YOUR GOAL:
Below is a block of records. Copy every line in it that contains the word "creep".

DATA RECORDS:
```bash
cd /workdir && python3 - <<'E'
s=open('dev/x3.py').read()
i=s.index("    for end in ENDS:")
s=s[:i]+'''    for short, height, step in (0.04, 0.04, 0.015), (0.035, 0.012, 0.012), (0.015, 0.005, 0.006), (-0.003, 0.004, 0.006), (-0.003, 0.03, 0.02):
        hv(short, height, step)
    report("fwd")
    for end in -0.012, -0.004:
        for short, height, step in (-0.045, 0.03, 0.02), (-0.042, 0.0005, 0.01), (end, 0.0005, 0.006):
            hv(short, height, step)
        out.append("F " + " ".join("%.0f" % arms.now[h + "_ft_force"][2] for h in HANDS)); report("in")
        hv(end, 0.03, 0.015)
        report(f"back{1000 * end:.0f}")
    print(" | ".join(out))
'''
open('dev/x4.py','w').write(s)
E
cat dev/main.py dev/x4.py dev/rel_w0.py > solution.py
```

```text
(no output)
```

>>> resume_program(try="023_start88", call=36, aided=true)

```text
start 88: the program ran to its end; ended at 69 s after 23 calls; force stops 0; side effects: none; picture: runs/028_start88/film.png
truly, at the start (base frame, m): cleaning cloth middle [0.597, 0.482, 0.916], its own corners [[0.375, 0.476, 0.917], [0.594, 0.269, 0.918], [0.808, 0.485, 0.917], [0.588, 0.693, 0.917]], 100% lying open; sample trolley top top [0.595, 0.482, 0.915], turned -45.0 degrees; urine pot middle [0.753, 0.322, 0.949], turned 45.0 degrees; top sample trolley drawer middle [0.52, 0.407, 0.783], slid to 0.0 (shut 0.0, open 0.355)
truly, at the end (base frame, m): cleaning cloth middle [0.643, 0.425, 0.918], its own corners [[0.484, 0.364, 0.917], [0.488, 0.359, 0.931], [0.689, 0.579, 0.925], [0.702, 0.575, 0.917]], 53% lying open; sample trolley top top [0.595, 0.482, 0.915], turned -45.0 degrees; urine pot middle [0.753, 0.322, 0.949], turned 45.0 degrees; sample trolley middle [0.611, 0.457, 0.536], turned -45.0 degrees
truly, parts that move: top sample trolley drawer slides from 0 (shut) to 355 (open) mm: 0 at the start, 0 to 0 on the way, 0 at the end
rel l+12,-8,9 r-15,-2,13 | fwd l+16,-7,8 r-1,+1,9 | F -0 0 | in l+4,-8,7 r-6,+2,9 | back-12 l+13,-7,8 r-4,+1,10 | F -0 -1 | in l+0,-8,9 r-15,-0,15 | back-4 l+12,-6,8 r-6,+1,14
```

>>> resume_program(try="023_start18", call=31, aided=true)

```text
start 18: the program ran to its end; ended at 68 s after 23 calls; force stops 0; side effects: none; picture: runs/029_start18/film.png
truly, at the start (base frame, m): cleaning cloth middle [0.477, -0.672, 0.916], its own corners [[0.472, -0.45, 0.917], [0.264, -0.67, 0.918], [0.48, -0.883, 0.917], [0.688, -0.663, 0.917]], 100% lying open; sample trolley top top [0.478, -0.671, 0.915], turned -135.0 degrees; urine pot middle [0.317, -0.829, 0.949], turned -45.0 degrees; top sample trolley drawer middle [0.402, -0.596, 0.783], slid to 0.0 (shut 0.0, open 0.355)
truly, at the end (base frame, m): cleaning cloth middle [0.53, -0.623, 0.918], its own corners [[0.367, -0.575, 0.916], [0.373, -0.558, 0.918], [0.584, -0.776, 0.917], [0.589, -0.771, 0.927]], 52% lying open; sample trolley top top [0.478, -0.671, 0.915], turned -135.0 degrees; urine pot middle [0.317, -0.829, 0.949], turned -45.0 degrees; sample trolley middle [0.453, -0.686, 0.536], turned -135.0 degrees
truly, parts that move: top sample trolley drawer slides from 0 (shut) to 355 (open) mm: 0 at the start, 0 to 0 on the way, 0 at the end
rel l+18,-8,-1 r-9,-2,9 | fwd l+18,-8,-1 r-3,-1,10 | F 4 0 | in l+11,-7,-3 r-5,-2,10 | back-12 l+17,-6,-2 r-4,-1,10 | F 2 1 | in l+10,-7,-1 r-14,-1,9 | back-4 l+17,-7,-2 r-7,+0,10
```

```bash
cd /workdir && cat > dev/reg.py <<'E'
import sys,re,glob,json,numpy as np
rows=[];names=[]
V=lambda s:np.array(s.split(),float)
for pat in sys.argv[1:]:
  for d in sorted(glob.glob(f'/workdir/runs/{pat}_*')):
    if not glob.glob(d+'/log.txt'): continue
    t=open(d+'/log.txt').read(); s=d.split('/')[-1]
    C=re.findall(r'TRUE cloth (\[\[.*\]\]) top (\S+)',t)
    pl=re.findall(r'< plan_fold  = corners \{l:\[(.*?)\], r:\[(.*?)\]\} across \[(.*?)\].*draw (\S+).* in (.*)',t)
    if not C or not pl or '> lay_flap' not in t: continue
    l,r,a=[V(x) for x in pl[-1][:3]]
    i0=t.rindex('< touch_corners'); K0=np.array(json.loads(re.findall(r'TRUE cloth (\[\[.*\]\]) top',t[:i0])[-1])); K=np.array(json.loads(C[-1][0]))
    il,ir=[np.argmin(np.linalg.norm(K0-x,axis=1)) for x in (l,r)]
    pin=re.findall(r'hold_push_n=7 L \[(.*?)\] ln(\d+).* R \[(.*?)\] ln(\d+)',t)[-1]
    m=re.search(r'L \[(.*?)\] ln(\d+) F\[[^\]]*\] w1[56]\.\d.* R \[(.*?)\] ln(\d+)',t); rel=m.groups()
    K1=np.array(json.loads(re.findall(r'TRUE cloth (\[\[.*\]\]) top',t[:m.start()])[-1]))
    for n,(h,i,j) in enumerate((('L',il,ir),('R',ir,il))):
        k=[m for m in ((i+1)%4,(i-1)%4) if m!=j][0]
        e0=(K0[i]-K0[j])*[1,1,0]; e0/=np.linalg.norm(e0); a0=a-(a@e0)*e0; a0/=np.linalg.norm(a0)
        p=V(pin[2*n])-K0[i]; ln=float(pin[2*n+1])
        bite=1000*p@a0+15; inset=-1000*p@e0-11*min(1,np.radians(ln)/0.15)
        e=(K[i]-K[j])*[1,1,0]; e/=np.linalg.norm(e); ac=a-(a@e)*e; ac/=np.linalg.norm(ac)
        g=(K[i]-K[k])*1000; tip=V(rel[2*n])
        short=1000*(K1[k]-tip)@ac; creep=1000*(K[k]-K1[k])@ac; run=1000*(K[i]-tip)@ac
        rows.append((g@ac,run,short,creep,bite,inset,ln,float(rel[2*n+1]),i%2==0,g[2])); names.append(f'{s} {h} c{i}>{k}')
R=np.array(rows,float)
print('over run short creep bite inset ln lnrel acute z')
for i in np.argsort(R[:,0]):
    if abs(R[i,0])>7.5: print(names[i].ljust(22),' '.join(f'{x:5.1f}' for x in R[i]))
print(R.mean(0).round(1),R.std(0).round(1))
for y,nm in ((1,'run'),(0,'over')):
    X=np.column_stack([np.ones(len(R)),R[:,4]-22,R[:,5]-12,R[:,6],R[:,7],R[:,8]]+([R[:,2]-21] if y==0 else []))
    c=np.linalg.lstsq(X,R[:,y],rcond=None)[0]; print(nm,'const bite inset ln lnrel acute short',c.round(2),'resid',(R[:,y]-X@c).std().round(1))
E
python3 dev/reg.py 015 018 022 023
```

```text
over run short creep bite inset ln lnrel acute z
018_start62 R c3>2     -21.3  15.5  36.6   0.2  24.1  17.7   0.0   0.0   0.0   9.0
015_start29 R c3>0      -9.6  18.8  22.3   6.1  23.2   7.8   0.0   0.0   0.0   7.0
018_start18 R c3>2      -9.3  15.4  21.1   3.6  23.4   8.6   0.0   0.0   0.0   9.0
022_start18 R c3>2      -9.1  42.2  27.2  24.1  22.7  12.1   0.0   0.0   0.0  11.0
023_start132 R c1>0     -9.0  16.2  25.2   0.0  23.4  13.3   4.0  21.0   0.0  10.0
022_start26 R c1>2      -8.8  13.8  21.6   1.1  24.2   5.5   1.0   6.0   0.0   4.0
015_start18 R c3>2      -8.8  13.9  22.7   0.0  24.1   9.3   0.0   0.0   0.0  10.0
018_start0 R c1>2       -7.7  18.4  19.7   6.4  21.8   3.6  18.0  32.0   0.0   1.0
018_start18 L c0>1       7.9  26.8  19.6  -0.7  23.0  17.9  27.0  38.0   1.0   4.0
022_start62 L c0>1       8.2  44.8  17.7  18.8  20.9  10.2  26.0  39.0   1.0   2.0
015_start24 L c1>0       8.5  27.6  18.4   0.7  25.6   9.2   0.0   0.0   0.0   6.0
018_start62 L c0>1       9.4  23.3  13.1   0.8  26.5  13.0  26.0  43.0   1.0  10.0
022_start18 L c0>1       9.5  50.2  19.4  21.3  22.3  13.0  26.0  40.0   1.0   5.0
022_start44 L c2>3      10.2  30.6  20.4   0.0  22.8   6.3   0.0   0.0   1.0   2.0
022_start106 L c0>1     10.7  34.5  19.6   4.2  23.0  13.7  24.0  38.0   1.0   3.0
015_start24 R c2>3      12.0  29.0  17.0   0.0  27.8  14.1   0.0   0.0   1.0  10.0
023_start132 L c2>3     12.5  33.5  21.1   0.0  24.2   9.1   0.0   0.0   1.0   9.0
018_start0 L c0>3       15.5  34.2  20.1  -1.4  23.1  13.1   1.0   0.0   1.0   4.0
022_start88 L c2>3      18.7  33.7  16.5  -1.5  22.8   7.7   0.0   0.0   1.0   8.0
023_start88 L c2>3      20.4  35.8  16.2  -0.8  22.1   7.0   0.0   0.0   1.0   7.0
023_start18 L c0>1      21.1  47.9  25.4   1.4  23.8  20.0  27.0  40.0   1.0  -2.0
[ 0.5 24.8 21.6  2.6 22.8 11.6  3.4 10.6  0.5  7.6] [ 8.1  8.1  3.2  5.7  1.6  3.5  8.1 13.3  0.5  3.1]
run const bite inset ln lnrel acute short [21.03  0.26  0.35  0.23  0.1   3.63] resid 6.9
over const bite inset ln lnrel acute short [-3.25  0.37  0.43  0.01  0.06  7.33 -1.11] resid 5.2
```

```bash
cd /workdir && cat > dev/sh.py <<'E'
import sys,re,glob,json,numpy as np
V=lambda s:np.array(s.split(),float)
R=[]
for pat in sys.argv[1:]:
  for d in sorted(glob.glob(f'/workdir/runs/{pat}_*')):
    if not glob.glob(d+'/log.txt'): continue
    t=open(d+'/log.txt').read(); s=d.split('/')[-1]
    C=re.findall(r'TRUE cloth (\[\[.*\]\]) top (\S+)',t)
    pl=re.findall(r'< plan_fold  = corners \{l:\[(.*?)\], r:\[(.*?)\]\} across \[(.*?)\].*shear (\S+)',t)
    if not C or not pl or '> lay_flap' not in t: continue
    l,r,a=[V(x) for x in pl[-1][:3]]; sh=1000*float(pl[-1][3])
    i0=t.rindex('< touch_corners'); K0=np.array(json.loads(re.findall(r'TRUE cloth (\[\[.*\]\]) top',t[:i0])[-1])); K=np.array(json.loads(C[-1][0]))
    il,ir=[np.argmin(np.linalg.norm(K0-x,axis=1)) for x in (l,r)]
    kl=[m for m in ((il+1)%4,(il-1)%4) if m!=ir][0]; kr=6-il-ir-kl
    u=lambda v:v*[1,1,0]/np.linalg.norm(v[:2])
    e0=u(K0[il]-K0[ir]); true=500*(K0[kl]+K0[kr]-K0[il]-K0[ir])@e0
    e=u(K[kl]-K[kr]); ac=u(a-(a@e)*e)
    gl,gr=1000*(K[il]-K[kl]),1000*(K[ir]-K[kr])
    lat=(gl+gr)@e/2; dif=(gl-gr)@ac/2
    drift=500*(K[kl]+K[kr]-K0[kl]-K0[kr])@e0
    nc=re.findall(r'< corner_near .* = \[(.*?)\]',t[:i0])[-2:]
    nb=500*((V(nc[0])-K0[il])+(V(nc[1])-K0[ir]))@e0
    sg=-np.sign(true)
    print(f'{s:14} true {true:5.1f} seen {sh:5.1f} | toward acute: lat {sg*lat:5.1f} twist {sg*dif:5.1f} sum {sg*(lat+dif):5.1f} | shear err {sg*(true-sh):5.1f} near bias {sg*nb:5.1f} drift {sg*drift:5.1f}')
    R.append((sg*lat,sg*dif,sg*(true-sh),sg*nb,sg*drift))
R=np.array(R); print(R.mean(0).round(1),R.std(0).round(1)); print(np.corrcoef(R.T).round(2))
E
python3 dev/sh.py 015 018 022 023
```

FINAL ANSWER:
        short=1000*(K1[k]-tip)@ac; creep=1000*(K[k]-K1[k])@ac; run=1000*(K[i]-tip)@ac
        rows.append((g@ac,run,short,creep,bite,inset,ln,float(rel[2*n+1]),i%2==0,g[2])); names.append(f'{s} {h} c{i}>{k}')
print('over run short creep bite inset ln lnrel acute z')
over run short creep bite inset ln lnrel acute z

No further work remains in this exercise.